At the same time as the immunophenotype was being defined, two clinical staging systems for CLL were being developed. In New York, Kanti Rai defined five groups and gave them Roman numerals (Rai et al, 1975), while in Paris Jacques-Louis Binet designated three groups alphabetically (Binet et al, 1977). In reality, both systems were saying the same thing, namely that the more disease you had the worse the prognosis and if the bone marrow started to fail then the outlook was dire. It was no surprise to see the International Workshop on CLL (IWCLL) recommend that the two systems be amalgamated (IWCLL, 1981, 1989), although in reality the Americans continue to use Rai and the Europeans use Binet. A number of other prognostic indicators have since been recognized, including lymphocyte doubling time (Montserrat et al, 1986), bone marrow histology (Rozman et al, 1984) and chromosomes (Juliusson et al, 1990).
Most of the large series of patients with CLL published before 1990 were contaminated with diseases that we would now recognize as not being CLL. Lymphosarcoma cell leukaemia was recognized early as something rather different (Isaacs, 1937), but criteria for its diagnosis varied between different institutions (Zacharski & Linman, 1960; Schwartz et al, 1965). Aisenberg &Wilkes (1976) recognized a type of spillover lymphosarcoma with sparse surface immunoglobulin, similar to CLL (well-differentiated lymphocytic lymphoma), that, by the revised European American classification of lymphoid neoplasms (REAL), we would probably recognize as the same disease as CLL. Those tumours with denser surface immunoglobulin were clearly different, but lymphoma classification was so uncertain that we can only speculate on how different. Many will have been follicular lymphomas (Spiro et al, 1975) or what we may perhaps refer to in the future as t(14;18) disease (Cleary et al, 1986).
Prolymphocytic leukaemia (PLL) was recognized as a separate entity by Galton et al (1974). Because prolymphocytes may accumulate in CLL, there has been confusion, but it should now be clear that CLL does not transform into PLL.
Hairy cell leukaemia was recognized in 1958, albeit under a different name (Bouroncle et al, 1958). It is difficult to believe it could be confused with CLL, although perhaps more excuse could be made for confusing the hairy cell variant (Cawley et al, 1980).
Splenic lymphoma with villous lymphocytes (SLVL) was first recognized in 1979 (Neiman et al, 1979), although again under a different alias. Since the REAL classification gained popularity, this is being recognized as a form of splenic marginal zone lymphoma.

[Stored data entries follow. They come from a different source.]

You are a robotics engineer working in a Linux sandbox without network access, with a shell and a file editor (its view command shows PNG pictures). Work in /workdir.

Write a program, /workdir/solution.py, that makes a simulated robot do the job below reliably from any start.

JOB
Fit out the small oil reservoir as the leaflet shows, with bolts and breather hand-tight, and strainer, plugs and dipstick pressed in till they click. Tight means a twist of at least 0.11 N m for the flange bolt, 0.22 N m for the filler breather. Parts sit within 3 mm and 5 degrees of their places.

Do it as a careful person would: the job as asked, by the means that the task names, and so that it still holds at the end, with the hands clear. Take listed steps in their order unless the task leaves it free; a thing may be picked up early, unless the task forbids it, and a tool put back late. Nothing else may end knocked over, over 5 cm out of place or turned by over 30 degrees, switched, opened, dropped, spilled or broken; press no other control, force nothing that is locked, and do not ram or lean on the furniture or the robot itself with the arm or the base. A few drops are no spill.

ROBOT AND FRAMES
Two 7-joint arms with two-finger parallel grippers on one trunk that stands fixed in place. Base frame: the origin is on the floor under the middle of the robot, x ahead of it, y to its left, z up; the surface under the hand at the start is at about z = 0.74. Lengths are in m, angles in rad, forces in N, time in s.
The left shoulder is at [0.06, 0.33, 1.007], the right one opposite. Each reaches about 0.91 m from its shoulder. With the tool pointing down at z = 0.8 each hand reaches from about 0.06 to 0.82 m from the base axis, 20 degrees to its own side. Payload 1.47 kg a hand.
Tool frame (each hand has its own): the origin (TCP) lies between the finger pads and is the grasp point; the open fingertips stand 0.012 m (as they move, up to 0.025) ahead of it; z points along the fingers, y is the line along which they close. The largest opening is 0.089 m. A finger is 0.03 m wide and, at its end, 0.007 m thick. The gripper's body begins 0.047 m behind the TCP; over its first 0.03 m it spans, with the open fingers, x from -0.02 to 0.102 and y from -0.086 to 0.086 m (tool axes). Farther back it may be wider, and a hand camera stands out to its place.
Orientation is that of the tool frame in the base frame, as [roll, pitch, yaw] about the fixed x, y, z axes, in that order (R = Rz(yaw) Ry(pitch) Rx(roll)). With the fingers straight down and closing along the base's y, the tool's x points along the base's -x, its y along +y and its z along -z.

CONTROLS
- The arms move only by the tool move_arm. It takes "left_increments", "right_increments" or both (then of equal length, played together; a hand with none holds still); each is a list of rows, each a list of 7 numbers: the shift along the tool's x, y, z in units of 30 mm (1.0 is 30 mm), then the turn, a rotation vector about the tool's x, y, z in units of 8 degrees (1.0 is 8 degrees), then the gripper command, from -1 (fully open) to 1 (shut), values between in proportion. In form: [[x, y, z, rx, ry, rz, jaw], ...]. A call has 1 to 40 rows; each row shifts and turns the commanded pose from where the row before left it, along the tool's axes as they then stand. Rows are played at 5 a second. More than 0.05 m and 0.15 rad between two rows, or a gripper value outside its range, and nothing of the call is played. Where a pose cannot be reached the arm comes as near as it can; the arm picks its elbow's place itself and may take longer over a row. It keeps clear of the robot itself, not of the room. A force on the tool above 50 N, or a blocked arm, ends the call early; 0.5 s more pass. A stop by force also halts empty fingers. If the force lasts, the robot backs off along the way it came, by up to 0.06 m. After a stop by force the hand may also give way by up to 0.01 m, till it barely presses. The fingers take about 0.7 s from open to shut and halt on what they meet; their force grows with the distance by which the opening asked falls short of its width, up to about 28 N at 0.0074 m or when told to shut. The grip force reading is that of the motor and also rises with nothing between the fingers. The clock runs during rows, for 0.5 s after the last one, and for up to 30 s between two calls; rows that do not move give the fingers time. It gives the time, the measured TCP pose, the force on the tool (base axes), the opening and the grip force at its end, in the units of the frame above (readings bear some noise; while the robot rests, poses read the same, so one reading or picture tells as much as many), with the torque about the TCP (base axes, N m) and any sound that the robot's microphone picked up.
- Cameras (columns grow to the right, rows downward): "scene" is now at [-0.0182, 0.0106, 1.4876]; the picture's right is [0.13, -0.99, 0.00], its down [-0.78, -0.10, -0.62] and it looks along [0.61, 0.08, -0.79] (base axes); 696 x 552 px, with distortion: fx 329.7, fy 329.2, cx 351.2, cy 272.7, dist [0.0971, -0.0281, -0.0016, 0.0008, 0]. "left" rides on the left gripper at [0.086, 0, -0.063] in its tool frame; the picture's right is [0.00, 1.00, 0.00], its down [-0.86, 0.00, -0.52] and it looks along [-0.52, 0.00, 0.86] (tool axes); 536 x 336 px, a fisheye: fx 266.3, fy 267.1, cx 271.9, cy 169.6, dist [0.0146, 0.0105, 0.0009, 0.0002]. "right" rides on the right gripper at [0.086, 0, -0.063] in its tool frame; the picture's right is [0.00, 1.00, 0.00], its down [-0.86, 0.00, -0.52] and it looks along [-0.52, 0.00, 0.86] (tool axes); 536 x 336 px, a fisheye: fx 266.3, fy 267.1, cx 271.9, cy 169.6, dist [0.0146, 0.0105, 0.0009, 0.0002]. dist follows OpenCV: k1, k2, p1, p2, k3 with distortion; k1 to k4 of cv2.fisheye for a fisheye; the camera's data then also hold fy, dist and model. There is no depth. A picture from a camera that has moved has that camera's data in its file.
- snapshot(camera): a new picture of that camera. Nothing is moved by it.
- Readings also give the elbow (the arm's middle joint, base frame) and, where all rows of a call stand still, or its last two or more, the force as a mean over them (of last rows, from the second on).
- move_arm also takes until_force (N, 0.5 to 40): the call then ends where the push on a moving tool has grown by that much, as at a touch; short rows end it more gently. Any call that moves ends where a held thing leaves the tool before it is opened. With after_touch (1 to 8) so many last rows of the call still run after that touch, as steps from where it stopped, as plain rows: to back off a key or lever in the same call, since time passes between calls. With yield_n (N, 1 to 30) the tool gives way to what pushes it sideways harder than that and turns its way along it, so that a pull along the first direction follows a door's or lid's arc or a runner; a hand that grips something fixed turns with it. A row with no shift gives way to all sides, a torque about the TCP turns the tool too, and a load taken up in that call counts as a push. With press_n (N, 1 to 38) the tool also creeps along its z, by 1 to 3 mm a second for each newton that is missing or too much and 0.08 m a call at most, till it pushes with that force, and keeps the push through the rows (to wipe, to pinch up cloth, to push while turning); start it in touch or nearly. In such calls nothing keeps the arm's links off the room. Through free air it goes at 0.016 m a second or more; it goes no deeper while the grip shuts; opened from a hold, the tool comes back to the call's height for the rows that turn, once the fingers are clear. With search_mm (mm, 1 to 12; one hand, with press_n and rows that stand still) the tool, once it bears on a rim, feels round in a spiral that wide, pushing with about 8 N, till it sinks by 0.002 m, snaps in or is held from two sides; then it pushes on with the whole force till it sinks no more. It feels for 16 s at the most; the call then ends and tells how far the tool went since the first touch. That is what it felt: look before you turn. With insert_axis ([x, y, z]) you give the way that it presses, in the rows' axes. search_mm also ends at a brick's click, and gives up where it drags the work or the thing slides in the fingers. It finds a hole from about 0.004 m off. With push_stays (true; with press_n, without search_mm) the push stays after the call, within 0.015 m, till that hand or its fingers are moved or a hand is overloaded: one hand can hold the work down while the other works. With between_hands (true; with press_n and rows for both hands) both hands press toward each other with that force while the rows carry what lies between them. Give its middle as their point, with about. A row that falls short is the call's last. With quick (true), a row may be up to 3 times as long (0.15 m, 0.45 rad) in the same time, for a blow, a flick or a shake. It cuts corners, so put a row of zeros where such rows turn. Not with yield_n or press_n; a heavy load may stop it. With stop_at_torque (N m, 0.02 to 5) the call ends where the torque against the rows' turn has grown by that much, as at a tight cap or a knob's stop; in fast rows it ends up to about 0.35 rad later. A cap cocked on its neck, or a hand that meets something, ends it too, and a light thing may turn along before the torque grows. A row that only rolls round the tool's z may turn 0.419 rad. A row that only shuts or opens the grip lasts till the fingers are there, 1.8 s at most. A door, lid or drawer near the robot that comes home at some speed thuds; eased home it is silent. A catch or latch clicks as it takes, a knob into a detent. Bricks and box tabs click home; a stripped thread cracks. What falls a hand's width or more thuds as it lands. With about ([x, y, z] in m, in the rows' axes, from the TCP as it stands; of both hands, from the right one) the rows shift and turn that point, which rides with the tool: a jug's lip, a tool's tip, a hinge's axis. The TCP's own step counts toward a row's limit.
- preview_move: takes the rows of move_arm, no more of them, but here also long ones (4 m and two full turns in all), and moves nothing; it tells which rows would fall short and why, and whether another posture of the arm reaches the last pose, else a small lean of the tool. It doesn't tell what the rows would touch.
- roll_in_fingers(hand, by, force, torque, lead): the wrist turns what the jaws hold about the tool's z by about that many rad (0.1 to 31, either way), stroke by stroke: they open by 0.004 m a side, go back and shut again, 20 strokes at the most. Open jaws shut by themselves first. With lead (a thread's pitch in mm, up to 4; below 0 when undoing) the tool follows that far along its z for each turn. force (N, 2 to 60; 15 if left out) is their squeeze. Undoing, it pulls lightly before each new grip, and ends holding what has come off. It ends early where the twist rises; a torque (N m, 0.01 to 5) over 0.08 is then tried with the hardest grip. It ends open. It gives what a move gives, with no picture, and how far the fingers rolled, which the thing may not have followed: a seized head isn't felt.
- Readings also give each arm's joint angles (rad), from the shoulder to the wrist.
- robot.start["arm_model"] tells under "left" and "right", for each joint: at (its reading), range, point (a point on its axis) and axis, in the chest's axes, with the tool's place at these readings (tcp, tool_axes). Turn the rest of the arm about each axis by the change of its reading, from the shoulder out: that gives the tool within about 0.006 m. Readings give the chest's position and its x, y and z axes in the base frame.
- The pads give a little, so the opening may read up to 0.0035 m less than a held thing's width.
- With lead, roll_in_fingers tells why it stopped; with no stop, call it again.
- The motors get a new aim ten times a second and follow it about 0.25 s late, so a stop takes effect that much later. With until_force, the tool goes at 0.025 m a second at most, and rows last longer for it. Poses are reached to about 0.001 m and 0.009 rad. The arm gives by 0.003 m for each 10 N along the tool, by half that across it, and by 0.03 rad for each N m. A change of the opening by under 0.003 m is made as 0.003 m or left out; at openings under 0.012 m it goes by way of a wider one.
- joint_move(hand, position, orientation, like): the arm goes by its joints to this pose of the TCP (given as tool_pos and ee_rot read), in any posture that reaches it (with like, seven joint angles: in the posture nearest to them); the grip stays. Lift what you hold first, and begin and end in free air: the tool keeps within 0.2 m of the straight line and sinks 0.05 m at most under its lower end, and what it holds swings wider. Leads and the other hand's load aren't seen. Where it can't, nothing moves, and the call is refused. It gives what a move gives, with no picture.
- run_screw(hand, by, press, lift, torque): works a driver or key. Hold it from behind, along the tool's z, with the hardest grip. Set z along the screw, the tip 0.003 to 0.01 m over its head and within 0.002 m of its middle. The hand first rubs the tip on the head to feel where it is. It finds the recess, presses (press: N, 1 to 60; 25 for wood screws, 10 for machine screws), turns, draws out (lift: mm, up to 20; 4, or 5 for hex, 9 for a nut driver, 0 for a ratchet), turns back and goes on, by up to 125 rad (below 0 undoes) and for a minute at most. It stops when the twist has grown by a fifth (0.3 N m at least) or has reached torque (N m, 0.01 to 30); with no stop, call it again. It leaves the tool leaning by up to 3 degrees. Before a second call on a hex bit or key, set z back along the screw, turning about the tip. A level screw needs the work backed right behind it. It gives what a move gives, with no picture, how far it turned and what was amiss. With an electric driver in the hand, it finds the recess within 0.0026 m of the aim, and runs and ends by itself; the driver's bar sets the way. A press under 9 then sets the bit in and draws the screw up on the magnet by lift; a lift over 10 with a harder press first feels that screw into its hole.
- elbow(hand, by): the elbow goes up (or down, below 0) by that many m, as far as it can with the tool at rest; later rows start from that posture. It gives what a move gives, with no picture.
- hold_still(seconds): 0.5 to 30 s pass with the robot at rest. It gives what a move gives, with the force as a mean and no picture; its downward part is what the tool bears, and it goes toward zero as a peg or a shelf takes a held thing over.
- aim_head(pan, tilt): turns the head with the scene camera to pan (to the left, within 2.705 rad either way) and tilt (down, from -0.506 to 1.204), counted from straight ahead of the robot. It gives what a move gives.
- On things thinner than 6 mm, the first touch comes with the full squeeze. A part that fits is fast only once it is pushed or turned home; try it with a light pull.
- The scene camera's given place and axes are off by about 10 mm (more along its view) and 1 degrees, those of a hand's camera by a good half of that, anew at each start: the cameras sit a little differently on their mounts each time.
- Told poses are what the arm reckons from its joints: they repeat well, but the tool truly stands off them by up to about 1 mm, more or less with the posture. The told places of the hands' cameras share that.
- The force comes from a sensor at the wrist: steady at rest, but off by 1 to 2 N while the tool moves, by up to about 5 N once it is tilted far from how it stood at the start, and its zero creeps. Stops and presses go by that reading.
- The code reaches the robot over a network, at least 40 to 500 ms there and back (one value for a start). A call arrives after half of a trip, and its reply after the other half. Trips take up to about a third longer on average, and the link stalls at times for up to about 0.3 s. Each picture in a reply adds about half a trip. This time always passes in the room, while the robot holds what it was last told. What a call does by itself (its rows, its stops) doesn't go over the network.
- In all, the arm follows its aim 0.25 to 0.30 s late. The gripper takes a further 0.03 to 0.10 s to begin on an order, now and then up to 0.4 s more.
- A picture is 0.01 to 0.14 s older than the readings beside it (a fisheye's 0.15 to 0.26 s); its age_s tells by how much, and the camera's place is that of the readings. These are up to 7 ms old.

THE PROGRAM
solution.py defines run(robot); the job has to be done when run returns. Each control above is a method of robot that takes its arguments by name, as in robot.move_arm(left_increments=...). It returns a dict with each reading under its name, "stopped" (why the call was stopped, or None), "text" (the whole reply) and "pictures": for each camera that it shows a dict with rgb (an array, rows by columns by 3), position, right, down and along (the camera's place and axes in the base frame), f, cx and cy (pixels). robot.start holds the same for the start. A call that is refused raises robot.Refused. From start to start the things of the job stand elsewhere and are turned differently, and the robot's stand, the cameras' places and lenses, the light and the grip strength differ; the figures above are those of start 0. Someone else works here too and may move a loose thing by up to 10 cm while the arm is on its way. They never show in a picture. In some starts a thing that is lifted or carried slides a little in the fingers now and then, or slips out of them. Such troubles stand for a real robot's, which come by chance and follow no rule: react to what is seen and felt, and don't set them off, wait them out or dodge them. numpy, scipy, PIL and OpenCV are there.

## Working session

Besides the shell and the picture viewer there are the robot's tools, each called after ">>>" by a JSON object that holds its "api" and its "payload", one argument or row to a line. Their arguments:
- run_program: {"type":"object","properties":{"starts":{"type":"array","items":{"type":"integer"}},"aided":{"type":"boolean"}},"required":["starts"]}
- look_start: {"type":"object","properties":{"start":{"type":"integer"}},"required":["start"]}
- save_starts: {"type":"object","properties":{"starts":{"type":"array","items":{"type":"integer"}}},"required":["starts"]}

Other cases of this disease may not have very obvious villi and may constitute what has become known as CD5-negative CLL (Salomon-Nguyeu et al, 1995).
Because it is CD5 positive, mantle cell lymphoma is the last of the lymphosarcoma cell leukaemias to be separated from CLL. It has emerged as a distinct entity via many different name changes, although its existence in a leukaemic phase was only lately recognized (De Oliveira et al, 1989). It has dense surface immunoglobulin and lacks CD23, but most distinctive is the t(11;14) translocation (Raffeld & Jaffe, 1991). It is a matter of faith in our laboratory that no case of CLL has this translocation.
T-cell CLL was first described by Brouet et al (1975). Several subtypes have now been recognized and the term is no longer used. Although T-PLL had been recognized in a number of prior publications, including some by the Royal Marsden team, the defining description was by Matutes et al (1986). It is usually a very malignant disease with a characteristic karyotype. Despite its distinctive cellular morphology, it is still confused with CLL (Hoyer et al, 1995).
McKenna et al (1977) first described large granular lymphocytic leukaemia. This condition usually has CD8-positive lymphocytes. It exists in CD3-positive and CD3-negative forms (Loughran, 1993). Non-clonal proliferations are also seen. There remain the CD4-positive leukaemias that are either the disease associated with HTLV-1 or part of the mycosis fungoides/Sezary syndrome complex (Matutes et al, 1988). The term T-cell CLL should no longer be used and therefore it is no longer necessary to call CLL `B-cell CLL.